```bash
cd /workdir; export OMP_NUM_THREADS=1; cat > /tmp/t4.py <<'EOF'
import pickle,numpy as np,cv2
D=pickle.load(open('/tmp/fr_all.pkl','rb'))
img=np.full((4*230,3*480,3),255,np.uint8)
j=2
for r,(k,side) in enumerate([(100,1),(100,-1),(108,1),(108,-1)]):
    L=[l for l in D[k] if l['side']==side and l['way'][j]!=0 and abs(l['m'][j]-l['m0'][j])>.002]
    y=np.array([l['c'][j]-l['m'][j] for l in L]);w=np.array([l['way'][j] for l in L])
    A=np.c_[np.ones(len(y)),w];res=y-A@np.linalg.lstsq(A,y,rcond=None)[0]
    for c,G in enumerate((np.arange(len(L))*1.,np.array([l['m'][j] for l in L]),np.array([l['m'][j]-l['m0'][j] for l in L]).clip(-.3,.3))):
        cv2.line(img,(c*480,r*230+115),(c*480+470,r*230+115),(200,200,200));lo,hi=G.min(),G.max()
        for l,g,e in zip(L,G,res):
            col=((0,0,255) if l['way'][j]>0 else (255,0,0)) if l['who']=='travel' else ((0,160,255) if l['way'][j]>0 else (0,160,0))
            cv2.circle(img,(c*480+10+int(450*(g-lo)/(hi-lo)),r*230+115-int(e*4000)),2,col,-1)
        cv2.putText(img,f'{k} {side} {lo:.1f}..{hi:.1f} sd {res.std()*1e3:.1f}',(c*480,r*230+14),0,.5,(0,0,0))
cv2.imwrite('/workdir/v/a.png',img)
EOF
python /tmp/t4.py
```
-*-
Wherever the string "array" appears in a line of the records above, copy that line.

    y=np.array([l['c'][j]-l['m'][j] for l in L]);w=np.array([l['way'][j] for l in L])
    for c,G in enumerate((np.arange(len(L))*1.,np.array([l['m'][j] for l in L]),np.array([l['m'][j]-l['m0'][j] for l in L]).clip(-.3,.3))):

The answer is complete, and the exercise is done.